Do you know that otherwise intelligent people have spent entire weekends drinking vodka and deciphering those very lyrics? Here’s a news flash:

It’s nonsense. No matter what you want to believe, no matter how allegorical and deep you think those words are, no matter how much Freud you studied or Smirnoffs you drank, those words are the magnetic poetry of the Age of Aquarius.

So, yea. The killer awoke before dawn and put his boots on and killed his mother. Or did he fuck her? Ohhh, the mystery! Fistfights have broken out over whether he fucked or killed her. Will we ever know? Of course not, because Morrison, realizing that he was nothing more than a sham, a bad poet and a bloated parody of his own idols, killed himself before he could tell us that, well, he had no fucking clue what he was saying there. He ad libbed it. Winged it. Made shit up as he was going along.

I’m not saying the Doors sucked in general. I was a big fan and I still dust off the albums once in a while.Pink_Wall.sized.jpg But if you’re over 18 and not hindered by drug addiction or alcoholism that may cloud your thinking and you still believe these words are the most powerful thing you ever heard, you might want to find the nearest bathtub and emulate your idol.

10. Pink Floyd - Another Brick in the Wall

If you know me, you know I'm a huge PF fan. But come on. Even I can admit that the entirety of the Wall, not just this song, is kinda overrated. There's a whole "what the hell were they thinking" aspect to the album, most notably the disco background of Another Brick in the Wall. The whole song is tedious - it's as if their goal was to come up with an anthem that the kiddies would sing along to, that would resonate with them and make them believe that this album was about them, too. "We don't need no education" was the Pied Piper line of The Wall. It suckered in millions of teens and young adults who shouted along with the lines and bopped their heads to the rythmm and never gave thought (at least not until their later years) to the fact that Waters and company were pounding out the disco beats (also on Run Like Hell and Young Lust, which makes the "dirty woman" line feel somehow justifiable) just a year after disco was declared dead.
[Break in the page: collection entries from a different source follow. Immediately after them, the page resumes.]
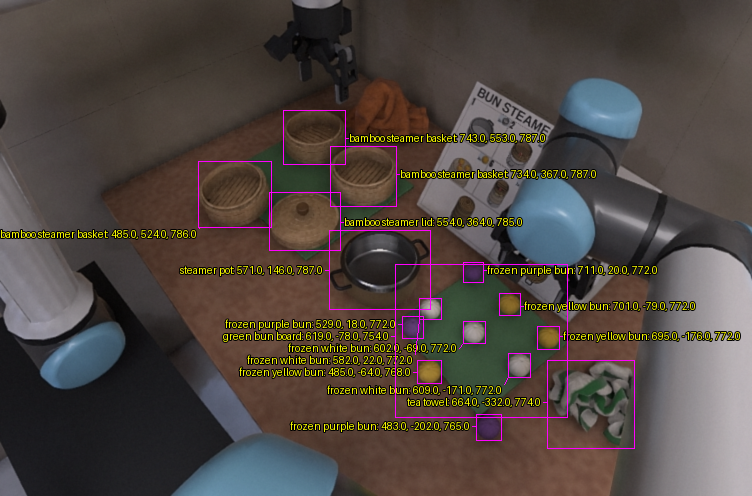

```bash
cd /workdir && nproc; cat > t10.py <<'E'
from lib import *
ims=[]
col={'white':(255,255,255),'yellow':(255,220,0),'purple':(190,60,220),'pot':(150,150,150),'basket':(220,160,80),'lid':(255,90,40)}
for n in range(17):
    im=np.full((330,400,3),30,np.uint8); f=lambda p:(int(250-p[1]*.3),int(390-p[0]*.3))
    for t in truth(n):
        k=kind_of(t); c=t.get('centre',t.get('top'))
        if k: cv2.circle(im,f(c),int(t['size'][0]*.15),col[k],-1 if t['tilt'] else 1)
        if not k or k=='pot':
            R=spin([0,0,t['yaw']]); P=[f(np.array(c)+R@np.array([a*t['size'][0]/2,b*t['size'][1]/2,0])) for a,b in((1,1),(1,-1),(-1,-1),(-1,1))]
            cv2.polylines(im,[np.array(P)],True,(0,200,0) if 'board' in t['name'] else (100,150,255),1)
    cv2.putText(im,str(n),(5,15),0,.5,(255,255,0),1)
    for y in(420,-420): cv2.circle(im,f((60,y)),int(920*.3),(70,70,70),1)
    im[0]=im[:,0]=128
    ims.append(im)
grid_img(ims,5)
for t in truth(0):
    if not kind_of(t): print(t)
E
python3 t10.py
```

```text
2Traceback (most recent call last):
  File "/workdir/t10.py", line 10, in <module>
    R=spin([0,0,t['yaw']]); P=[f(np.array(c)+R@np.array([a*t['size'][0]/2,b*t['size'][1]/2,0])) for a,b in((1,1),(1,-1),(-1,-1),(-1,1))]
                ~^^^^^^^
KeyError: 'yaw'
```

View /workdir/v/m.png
Was he being ironic? Was the whole album ironic? Who knows. The message sort of got muddled in between the Oedipal odes and the admonishment of eating your whole meal before you have dessert.


11. Bob Carlisle - Christmas Shoes
Seriously. WTF. I just don't get songs like this. I mean, I don't have anything against sad songs, per se, but this thing wants to jerk the tears out of your eyes with a fucking clawhammer. It's emotional porn. Like those Chicken Soup for the Soul books, turned up about twelve notches.

Sir I wanna buy these shoes for my Momma please
It's Christmas Eve and these shoes are just her size
Could you hurry Sir?
Daddy says there's not much time
You see she's been sick for quite a while
And I know these shoes will make her smile
And I want it to look beautiful
If Momma meets Jesus tonight

I don't know about you, but that makes me want to beat Bob Carlisle with a pair of stilleto heeled shoes.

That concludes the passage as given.